Machine Learning‐Engineered Nanozyme System for Synergistic Anti‐Tumor Ferroptosis/Apoptosis Therapy

Abstract Nanozymes with multienzyme‐like activity have sparked significant interest in anti‐tumor therapy via responding to the tumor microenvironment (TME). However, the consequent induction of protective autophagy substantially compromises the therapeutic efficacy. Here, a targeted nanozyme system (Fe‐Arg‐CDs@ZIF‐8/HAD, FZH) is shown, which enhances synergistic anti‐tumor ferroptosis/apoptosis therapy by leveraging machine learning (ML). A novel ML model, termed the sequential backward Tree‐Classifier for Gaussian Process Regression (TCGPR), is proposed to improve data pattern recognition following the divide‐and‐conquer principle. Based on this, a Bayesian optimization algorithm is employed to select candidates from the extensive search space. Leveraging this fresh material discovery framework, a novel strategy for enhancing nanozyme‐based tumor therapy, has been developed. The results reveal that FZH effectively exerts anti‐tumor effects by sequentially responding to the TME, having a cascade reaction to induce ferroptosis.
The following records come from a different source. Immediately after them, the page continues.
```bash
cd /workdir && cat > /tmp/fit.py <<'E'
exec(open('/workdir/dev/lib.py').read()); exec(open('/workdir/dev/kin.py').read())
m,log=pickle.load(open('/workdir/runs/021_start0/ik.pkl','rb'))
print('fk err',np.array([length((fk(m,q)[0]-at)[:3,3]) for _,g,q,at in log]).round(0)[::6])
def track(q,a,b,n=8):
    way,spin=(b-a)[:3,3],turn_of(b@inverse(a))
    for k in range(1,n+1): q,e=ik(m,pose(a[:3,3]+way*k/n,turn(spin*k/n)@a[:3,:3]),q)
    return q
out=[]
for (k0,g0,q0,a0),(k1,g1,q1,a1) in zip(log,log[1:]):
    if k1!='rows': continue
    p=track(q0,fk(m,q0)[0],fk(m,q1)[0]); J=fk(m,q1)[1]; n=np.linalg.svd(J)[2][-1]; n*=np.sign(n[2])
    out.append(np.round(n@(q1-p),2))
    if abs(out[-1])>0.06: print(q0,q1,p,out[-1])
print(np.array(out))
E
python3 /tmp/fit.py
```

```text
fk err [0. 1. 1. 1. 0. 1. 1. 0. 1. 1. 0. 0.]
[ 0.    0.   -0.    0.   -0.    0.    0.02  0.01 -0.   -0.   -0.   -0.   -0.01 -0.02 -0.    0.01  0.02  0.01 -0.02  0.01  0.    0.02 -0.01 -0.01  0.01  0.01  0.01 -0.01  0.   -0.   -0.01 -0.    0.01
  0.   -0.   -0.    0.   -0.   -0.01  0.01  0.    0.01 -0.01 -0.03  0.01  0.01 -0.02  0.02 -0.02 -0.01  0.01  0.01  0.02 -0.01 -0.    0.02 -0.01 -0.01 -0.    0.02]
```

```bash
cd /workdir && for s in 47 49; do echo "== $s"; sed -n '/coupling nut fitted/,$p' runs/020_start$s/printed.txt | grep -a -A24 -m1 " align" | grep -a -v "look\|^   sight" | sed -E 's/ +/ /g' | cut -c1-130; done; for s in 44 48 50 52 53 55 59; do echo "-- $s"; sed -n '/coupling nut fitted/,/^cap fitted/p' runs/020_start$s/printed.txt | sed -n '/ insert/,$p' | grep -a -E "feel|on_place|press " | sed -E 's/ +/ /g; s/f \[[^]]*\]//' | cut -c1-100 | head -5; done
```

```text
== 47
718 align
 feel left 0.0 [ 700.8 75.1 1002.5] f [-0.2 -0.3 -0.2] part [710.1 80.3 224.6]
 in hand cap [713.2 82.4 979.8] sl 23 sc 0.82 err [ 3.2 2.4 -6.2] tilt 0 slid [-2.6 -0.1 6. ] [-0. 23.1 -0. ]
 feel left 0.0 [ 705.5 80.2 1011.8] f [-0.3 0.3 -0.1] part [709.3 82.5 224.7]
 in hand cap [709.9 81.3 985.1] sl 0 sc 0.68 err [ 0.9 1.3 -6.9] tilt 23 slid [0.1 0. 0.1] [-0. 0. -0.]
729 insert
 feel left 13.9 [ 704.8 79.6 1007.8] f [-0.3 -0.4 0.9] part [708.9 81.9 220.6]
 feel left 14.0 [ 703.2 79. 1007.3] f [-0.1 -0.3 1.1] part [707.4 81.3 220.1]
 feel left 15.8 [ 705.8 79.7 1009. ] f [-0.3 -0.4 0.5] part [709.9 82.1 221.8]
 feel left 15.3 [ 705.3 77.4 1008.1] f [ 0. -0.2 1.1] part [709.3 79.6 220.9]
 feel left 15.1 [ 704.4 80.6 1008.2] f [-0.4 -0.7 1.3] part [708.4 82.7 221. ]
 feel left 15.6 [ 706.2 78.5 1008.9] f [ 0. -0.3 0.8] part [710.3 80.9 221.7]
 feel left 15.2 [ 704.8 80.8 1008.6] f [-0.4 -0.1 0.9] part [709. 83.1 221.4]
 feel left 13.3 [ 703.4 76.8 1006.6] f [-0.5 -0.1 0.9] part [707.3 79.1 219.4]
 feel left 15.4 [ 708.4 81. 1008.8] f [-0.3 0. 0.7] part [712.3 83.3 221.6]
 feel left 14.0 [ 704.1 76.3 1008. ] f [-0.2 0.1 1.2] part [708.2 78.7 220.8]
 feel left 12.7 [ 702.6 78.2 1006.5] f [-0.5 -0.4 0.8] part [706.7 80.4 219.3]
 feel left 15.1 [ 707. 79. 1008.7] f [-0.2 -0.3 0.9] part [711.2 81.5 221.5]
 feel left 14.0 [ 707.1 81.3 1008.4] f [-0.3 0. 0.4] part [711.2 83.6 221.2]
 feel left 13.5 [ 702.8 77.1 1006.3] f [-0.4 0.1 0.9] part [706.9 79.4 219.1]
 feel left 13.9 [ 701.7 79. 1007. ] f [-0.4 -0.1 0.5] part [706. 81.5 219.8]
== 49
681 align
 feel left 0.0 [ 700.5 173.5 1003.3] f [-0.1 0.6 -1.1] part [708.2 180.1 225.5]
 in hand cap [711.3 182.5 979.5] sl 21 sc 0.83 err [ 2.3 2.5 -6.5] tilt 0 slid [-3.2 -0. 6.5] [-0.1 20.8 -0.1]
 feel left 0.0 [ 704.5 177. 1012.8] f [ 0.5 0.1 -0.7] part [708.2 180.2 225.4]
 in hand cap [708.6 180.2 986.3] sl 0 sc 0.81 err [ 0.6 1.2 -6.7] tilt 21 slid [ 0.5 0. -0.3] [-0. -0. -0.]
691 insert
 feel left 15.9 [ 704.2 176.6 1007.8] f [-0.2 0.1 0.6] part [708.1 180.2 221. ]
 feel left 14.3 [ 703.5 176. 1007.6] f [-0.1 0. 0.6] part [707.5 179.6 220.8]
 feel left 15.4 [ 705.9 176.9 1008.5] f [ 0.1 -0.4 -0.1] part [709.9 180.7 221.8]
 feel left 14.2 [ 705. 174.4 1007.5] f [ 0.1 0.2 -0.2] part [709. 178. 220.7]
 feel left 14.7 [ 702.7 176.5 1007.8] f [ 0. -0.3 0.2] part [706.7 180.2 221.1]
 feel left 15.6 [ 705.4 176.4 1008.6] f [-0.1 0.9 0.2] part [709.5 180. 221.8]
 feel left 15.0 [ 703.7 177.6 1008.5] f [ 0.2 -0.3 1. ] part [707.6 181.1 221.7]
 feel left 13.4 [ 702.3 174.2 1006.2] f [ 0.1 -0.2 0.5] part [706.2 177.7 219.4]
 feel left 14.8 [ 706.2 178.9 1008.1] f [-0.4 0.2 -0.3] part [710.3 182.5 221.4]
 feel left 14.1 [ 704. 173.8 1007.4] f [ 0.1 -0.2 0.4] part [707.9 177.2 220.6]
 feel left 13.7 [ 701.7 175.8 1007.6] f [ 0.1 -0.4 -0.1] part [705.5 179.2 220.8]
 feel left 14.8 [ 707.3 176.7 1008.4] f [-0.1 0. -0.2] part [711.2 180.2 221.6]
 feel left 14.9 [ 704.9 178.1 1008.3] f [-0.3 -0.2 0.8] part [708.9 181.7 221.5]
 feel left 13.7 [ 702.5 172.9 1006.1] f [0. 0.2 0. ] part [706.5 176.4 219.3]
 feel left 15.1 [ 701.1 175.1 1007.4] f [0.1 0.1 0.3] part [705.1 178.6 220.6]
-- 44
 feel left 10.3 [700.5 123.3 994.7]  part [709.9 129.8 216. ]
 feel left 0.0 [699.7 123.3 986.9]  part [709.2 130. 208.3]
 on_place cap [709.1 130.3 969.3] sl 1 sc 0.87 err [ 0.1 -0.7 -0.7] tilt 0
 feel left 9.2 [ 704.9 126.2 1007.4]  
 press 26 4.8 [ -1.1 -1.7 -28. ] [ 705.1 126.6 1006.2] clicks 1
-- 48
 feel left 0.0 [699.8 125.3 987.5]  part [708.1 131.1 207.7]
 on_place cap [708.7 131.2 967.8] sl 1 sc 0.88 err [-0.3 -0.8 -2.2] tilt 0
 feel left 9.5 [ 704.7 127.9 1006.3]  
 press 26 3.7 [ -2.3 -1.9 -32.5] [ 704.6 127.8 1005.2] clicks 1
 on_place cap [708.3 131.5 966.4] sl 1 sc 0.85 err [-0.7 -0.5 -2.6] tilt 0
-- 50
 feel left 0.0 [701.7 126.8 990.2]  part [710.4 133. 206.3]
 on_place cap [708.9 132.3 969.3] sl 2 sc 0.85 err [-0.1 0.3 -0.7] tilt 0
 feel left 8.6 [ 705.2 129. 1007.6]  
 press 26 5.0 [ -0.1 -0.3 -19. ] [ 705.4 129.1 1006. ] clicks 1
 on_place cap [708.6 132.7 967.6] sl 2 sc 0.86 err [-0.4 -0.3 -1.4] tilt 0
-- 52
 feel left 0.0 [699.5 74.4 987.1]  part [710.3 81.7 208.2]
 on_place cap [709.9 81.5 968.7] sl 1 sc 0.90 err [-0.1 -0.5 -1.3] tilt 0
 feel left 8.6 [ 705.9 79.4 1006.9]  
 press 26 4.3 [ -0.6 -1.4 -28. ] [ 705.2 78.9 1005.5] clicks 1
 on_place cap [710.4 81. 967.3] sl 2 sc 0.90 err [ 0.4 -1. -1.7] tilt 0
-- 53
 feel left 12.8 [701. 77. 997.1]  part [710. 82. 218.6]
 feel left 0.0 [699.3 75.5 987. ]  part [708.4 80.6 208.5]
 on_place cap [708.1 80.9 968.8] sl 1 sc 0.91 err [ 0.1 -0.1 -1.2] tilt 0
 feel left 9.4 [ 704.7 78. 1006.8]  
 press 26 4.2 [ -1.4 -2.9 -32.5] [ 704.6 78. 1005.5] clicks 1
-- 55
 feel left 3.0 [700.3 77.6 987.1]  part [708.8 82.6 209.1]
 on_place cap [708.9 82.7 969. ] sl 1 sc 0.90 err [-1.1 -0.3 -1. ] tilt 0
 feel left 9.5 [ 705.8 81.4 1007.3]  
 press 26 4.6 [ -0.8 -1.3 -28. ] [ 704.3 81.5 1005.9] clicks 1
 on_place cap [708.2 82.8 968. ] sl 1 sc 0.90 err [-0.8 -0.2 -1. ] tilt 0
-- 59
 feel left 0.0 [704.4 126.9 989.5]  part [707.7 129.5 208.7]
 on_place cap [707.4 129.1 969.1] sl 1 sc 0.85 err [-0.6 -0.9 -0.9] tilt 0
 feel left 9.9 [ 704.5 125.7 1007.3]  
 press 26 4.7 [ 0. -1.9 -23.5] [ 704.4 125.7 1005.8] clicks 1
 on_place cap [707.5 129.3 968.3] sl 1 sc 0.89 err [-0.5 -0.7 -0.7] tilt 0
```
Moreover, the endogenous elevation of high concentration nitric oxide (NO) serves as a direct mechanism for killing tumor cells while concurrently suppressing the protective autophagy induced by oxidative stress (OS), enhancing synergistic ferroptosis/apoptosis therapy. Overall, a novel strategy for improving nanozyme‐based tumor therapy has been proposed, underlying the integration of ML, experiments, and biological applications.